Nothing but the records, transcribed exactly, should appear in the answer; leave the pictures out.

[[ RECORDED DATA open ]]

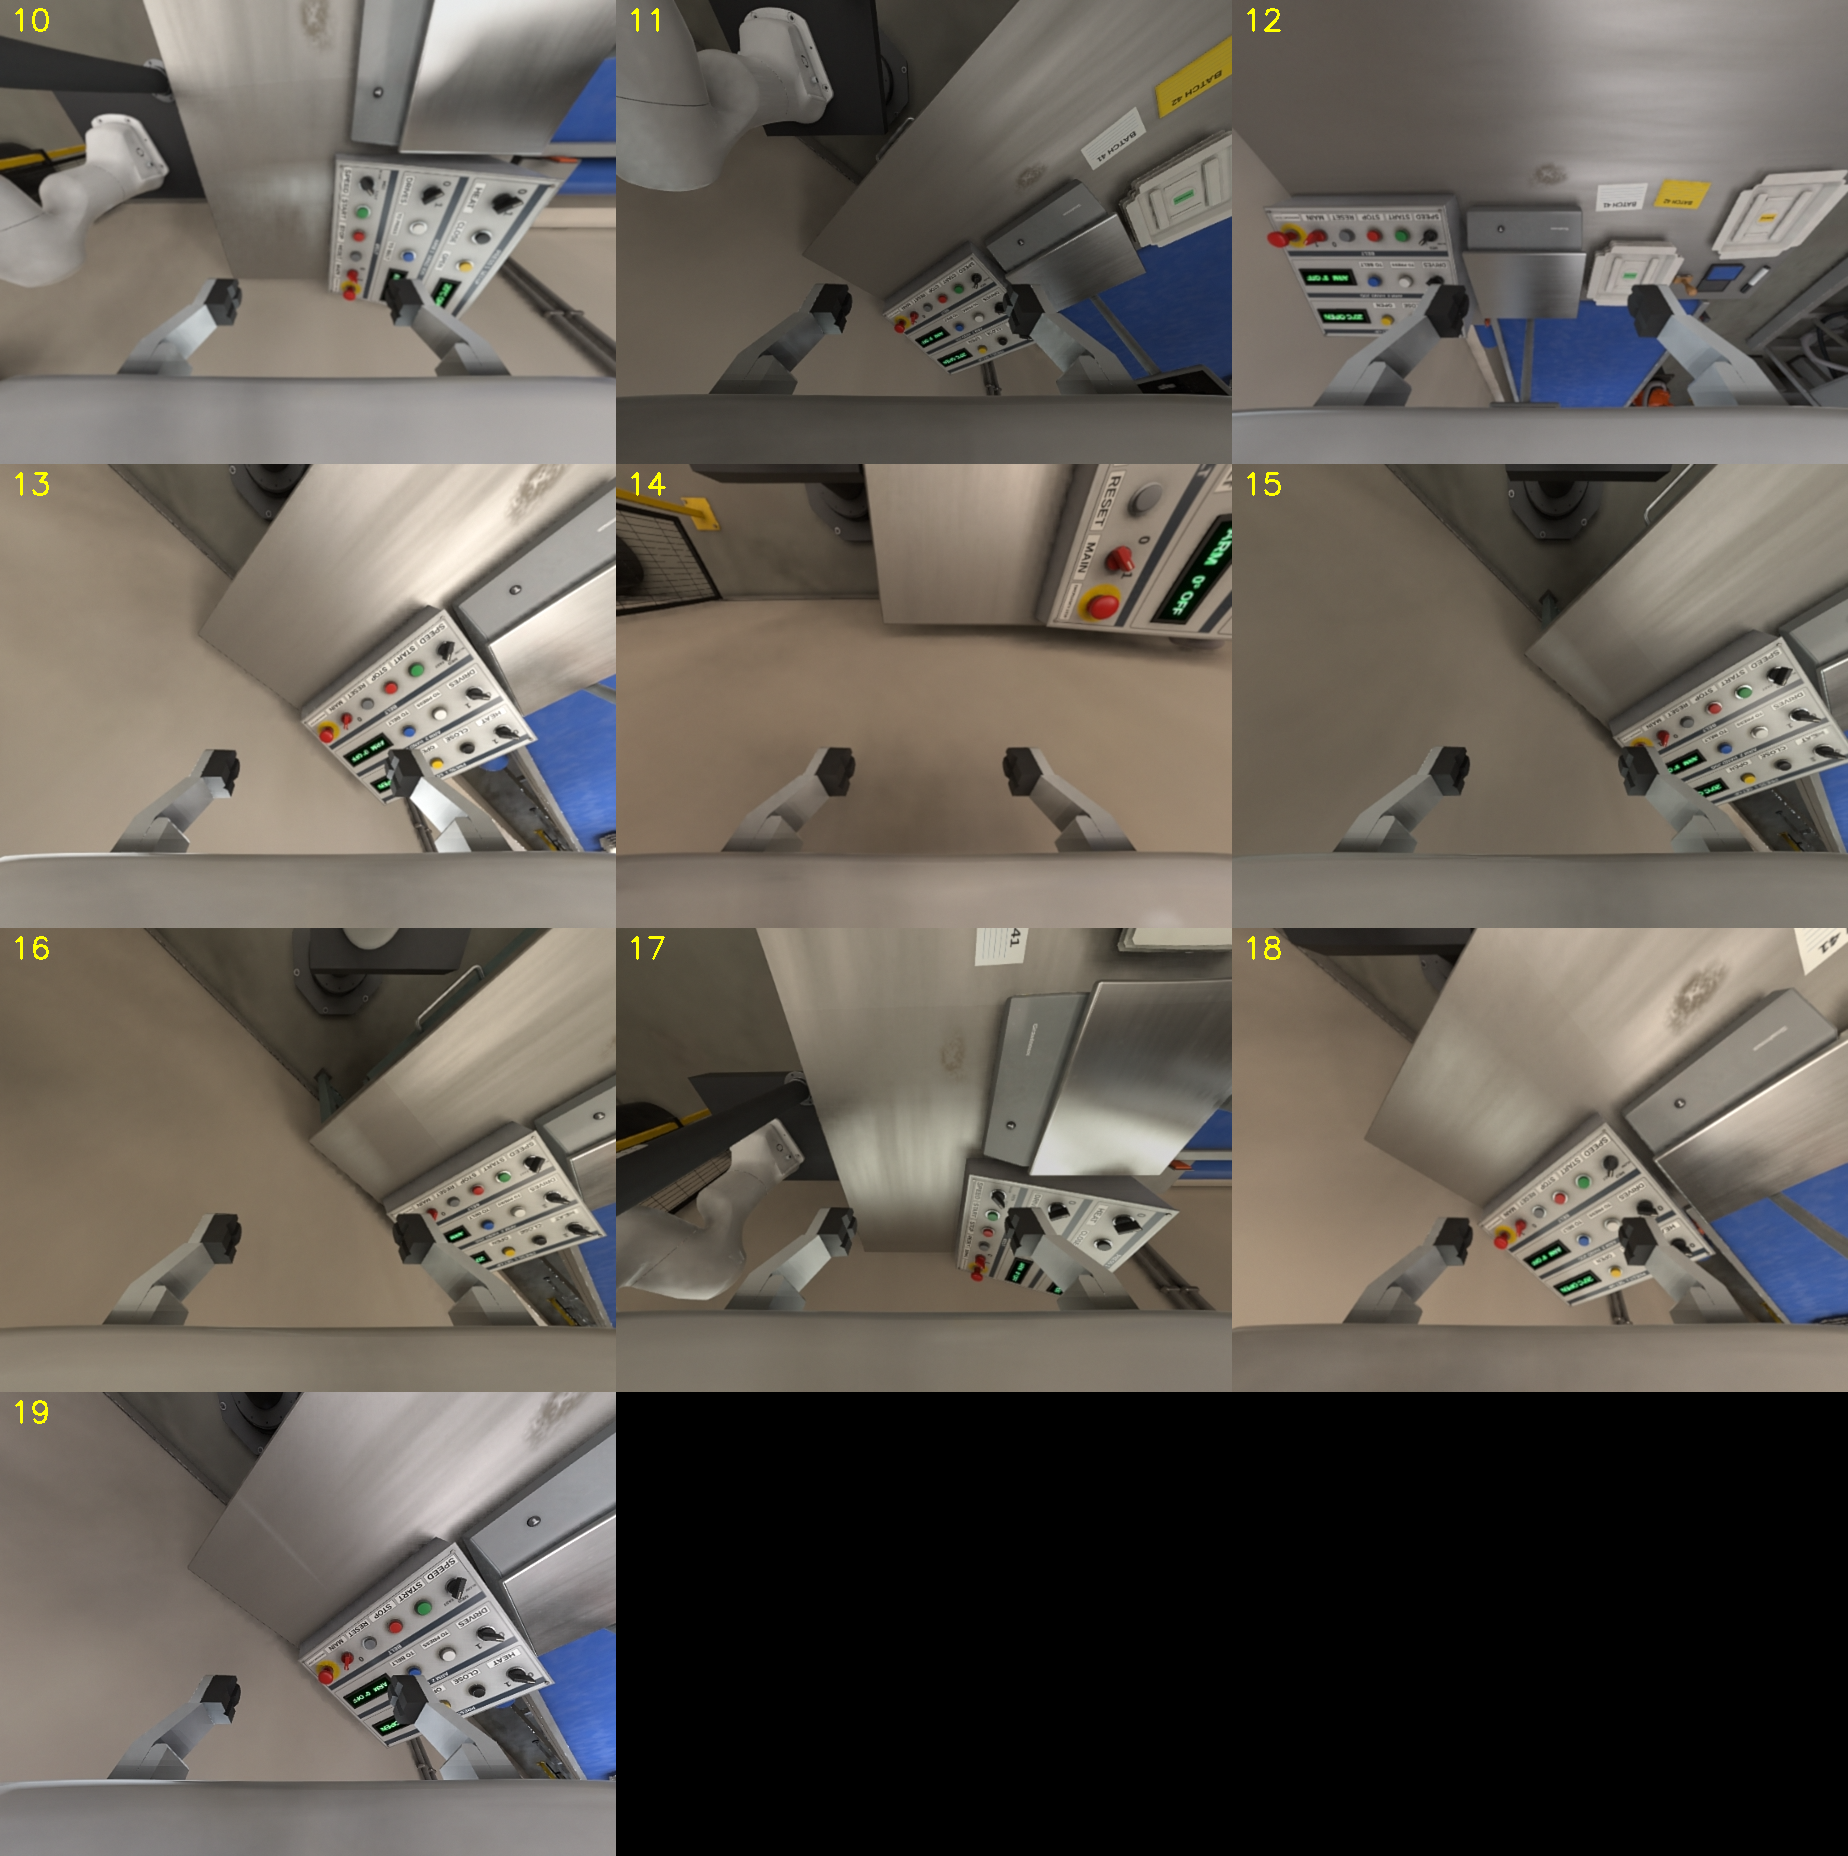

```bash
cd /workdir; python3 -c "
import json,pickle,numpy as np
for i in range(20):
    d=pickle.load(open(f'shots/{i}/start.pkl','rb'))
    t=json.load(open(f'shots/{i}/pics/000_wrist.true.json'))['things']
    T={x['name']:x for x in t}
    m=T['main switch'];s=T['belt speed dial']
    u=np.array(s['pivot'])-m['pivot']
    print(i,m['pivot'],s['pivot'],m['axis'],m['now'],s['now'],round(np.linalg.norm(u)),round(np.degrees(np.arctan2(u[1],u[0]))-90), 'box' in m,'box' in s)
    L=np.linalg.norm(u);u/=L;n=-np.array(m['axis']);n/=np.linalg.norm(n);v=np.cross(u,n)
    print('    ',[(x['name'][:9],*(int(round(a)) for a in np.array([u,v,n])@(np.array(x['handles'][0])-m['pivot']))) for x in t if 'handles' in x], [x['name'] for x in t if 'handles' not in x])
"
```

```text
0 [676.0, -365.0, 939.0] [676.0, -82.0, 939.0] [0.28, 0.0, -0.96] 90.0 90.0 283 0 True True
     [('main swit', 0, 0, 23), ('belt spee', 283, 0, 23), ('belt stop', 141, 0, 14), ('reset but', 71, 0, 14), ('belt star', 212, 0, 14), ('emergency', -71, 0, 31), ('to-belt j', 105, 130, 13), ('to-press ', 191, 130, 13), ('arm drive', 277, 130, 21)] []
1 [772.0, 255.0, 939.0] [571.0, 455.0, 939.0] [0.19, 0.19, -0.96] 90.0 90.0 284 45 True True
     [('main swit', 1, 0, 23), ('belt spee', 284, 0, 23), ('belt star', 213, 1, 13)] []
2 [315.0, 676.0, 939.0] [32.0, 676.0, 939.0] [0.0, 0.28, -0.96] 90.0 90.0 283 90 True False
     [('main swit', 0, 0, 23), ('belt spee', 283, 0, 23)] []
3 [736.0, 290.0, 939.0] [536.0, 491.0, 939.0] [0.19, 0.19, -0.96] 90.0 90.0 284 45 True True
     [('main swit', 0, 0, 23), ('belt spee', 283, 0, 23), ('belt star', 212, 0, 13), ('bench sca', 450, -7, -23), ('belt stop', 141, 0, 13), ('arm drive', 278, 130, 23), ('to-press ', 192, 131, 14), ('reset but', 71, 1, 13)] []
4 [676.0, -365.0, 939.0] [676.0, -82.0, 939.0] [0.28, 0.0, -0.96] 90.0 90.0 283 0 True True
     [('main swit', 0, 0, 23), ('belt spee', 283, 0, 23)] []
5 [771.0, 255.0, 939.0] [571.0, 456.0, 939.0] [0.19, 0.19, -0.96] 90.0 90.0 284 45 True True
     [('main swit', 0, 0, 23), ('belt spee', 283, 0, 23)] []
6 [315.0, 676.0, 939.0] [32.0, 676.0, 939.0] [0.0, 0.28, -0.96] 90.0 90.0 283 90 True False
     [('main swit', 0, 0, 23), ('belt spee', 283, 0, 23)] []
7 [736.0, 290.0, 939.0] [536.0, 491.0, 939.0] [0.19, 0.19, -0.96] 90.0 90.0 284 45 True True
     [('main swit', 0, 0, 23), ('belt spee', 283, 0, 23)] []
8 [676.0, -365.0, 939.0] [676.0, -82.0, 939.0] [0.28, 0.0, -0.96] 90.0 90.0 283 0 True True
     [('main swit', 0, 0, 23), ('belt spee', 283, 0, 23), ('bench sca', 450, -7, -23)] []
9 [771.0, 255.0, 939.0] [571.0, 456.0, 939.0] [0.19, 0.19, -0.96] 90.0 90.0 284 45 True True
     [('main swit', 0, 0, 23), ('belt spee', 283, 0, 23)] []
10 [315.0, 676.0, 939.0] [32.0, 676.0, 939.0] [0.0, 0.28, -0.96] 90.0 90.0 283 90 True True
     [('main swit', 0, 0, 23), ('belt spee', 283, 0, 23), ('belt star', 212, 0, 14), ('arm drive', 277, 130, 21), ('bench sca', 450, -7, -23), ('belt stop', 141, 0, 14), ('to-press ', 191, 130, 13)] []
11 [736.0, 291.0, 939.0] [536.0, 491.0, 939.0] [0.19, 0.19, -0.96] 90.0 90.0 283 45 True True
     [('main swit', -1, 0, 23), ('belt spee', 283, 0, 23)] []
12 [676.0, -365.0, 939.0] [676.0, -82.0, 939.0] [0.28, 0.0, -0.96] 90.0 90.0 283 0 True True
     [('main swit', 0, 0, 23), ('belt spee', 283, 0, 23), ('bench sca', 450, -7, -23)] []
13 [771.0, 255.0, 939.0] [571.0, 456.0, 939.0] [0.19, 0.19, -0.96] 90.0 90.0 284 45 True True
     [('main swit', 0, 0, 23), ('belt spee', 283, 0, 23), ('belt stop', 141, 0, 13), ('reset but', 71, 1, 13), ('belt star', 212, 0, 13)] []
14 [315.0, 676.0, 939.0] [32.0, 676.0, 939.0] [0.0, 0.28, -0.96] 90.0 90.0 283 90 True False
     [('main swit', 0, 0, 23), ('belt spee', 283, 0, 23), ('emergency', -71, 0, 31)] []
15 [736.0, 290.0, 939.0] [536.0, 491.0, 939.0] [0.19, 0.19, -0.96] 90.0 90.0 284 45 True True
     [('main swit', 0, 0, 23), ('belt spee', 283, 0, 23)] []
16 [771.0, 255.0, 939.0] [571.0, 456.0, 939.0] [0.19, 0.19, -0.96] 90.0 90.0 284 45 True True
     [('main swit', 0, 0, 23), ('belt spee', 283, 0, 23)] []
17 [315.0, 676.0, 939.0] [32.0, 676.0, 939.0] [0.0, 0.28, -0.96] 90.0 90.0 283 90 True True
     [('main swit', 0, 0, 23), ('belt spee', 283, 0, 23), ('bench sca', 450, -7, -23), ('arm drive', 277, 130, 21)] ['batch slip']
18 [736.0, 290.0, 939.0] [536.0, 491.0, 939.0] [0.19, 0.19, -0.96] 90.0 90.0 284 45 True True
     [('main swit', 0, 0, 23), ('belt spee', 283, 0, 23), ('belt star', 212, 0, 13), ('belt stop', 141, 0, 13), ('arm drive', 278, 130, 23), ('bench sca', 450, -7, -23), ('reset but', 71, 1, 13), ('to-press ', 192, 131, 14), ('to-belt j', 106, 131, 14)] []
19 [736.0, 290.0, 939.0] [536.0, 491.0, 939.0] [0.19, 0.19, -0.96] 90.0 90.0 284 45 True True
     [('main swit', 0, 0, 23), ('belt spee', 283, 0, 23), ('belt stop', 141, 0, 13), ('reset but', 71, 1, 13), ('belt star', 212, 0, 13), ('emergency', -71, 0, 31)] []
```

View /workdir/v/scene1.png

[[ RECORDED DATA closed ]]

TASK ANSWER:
```bash
cd /workdir; python3 -c "
import json,pickle,numpy as np
for i in range(20):
    d=pickle.load(open(f'shots/{i}/start.pkl','rb'))
    t=json.load(open(f'shots/{i}/pics/000_wrist.true.json'))['things']
    T={x['name']:x for x in t}
    m=T['main switch'];s=T['belt speed dial']
    u=np.array(s['pivot'])-m['pivot']
    print(i,m['pivot'],s['pivot'],m['axis'],m['now'],s['now'],round(np.linalg.norm(u)),round(np.degrees(np.arctan2(u[1],u[0]))-90), 'box' in m,'box' in s)
    L=np.linalg.norm(u);u/=L;n=-np.array(m['axis']);n/=np.linalg.norm(n);v=np.cross(u,n)
    print('    ',[(x['name'][:9],*(int(round(a)) for a in np.array([u,v,n])@(np.array(x['handles'][0])-m['pivot']))) for x in t if 'handles' in x], [x['name'] for x in t if 'handles' not in x])
"
```

```text
0 [676.0, -365.0, 939.0] [676.0, -82.0, 939.0] [0.28, 0.0, -0.96] 90.0 90.0 283 0 True True
     [('main swit', 0, 0, 23), ('belt spee', 283, 0, 23), ('belt stop', 141, 0, 14), ('reset but', 71, 0, 14), ('belt star', 212, 0, 14), ('emergency', -71, 0, 31), ('to-belt j', 105, 130, 13), ('to-press ', 191, 130, 13), ('arm drive', 277, 130, 21)] []
1 [772.0, 255.0, 939.0] [571.0, 455.0, 939.0] [0.19, 0.19, -0.96] 90.0 90.0 284 45 True True
     [('main swit', 1, 0, 23), ('belt spee', 284, 0, 23), ('belt star', 213, 1, 13)] []
2 [315.0, 676.0, 939.0] [32.0, 676.0, 939.0] [0.0, 0.28, -0.96] 90.0 90.0 283 90 True False
     [('main swit', 0, 0, 23), ('belt spee', 283, 0, 23)] []
3 [736.0, 290.0, 939.0] [536.0, 491.0, 939.0] [0.19, 0.19, -0.96] 90.0 90.0 284 45 True True
     [('main swit', 0, 0, 23), ('belt spee', 283, 0, 23), ('belt star', 212, 0, 13), ('bench sca', 450, -7, -23), ('belt stop', 141, 0, 13), ('arm drive', 278, 130, 23), ('to-press ', 192, 131, 14), ('reset but', 71, 1, 13)] []
4 [676.0, -365.0, 939.0] [676.0, -82.0, 939.0] [0.28, 0.0, -0.96] 90.0 90.0 283 0 True True
     [('main swit', 0, 0, 23), ('belt spee', 283, 0, 23)] []
5 [771.0, 255.0, 939.0] [571.0, 456.0, 939.0] [0.19, 0.19, -0.96] 90.0 90.0 284 45 True True
     [('main swit', 0, 0, 23), ('belt spee', 283, 0, 23)] []
6 [315.0, 676.0, 939.0] [32.0, 676.0, 939.0] [0.0, 0.28, -0.96] 90.0 90.0 283 90 True False
     [('main swit', 0, 0, 23), ('belt spee', 283, 0, 23)] []
7 [736.0, 290.0, 939.0] [536.0, 491.0, 939.0] [0.19, 0.19, -0.96] 90.0 90.0 284 45 True True
     [('main swit', 0, 0, 23), ('belt spee', 283, 0, 23)] []
8 [676.0, -365.0, 939.0] [676.0, -82.0, 939.0] [0.28, 0.0, -0.96] 90.0 90.0 283 0 True True
     [('main swit', 0, 0, 23), ('belt spee', 283, 0, 23), ('bench sca', 450, -7, -23)] []
9 [771.0, 255.0, 939.0] [571.0, 456.0, 939.0] [0.19, 0.19, -0.96] 90.0 90.0 284 45 True True
     [('main swit', 0, 0, 23), ('belt spee', 283, 0, 23)] []
10 [315.0, 676.0, 939.0] [32.0, 676.0, 939.0] [0.0, 0.28, -0.96] 90.0 90.0 283 90 True True
     [('main swit', 0, 0, 23), ('belt spee', 283, 0, 23), ('belt star', 212, 0, 14), ('arm drive', 277, 130, 21), ('bench sca', 450, -7, -23), ('belt stop', 141, 0, 14), ('to-press ', 191, 130, 13)] []
11 [736.0, 291.0, 939.0] [536.0, 491.0, 939.0] [0.19, 0.19, -0.96] 90.0 90.0 283 45 True True
     [('main swit', -1, 0, 23), ('belt spee', 283, 0, 23)] []
12 [676.0, -365.0, 939.0] [676.0, -82.0, 939.0] [0.28, 0.0, -0.96] 90.0 90.0 283 0 True True
     [('main swit', 0, 0, 23), ('belt spee', 283, 0, 23), ('bench sca', 450, -7, -23)] []
13 [771.0, 255.0, 939.0] [571.0, 456.0, 939.0] [0.19, 0.19, -0.96] 90.0 90.0 284 45 True True
     [('main swit', 0, 0, 23), ('belt spee', 283, 0, 23), ('belt stop', 141, 0, 13), ('reset but', 71, 1, 13), ('belt star', 212, 0, 13)] []
14 [315.0, 676.0, 939.0] [32.0, 676.0, 939.0] [0.0, 0.28, -0.96] 90.0 90.0 283 90 True False
     [('main swit', 0, 0, 23), ('belt spee', 283, 0, 23), ('emergency', -71, 0, 31)] []
15 [736.0, 290.0, 939.0] [536.0, 491.0, 939.0] [0.19, 0.19, -0.96] 90.0 90.0 284 45 True True
     [('main swit', 0, 0, 23), ('belt spee', 283, 0, 23)] []
16 [771.0, 255.0, 939.0] [571.0, 456.0, 939.0] [0.19, 0.19, -0.96] 90.0 90.0 284 45 True True
     [('main swit', 0, 0, 23), ('belt spee', 283, 0, 23)] []
17 [315.0, 676.0, 939.0] [32.0, 676.0, 939.0] [0.0, 0.28, -0.96] 90.0 90.0 283 90 True True
     [('main swit', 0, 0, 23), ('belt spee', 283, 0, 23), ('bench sca', 450, -7, -23), ('arm drive', 277, 130, 21)] ['batch slip']
18 [736.0, 290.0, 939.0] [536.0, 491.0, 939.0] [0.19, 0.19, -0.96] 90.0 90.0 284 45 True True
     [('main swit', 0, 0, 23), ('belt spee', 283, 0, 23), ('belt star', 212, 0, 13), ('belt stop', 141, 0, 13), ('arm drive', 278, 130, 23), ('bench sca', 450, -7, -23), ('reset but', 71, 1, 13), ('to-press ', 192, 131, 14), ('to-belt j', 106, 131, 14)] []
19 [736.0, 290.0, 939.0] [536.0, 491.0, 939.0] [0.19, 0.19, -0.96] 90.0 90.0 284 45 True True
     [('main swit', 0, 0, 23), ('belt spee', 283, 0, 23), ('belt stop', 141, 0, 13), ('reset but', 71, 1, 13), ('belt star', 212, 0, 13), ('emergency', -71, 0, 31)] []
```

View /workdir/v/scene1.png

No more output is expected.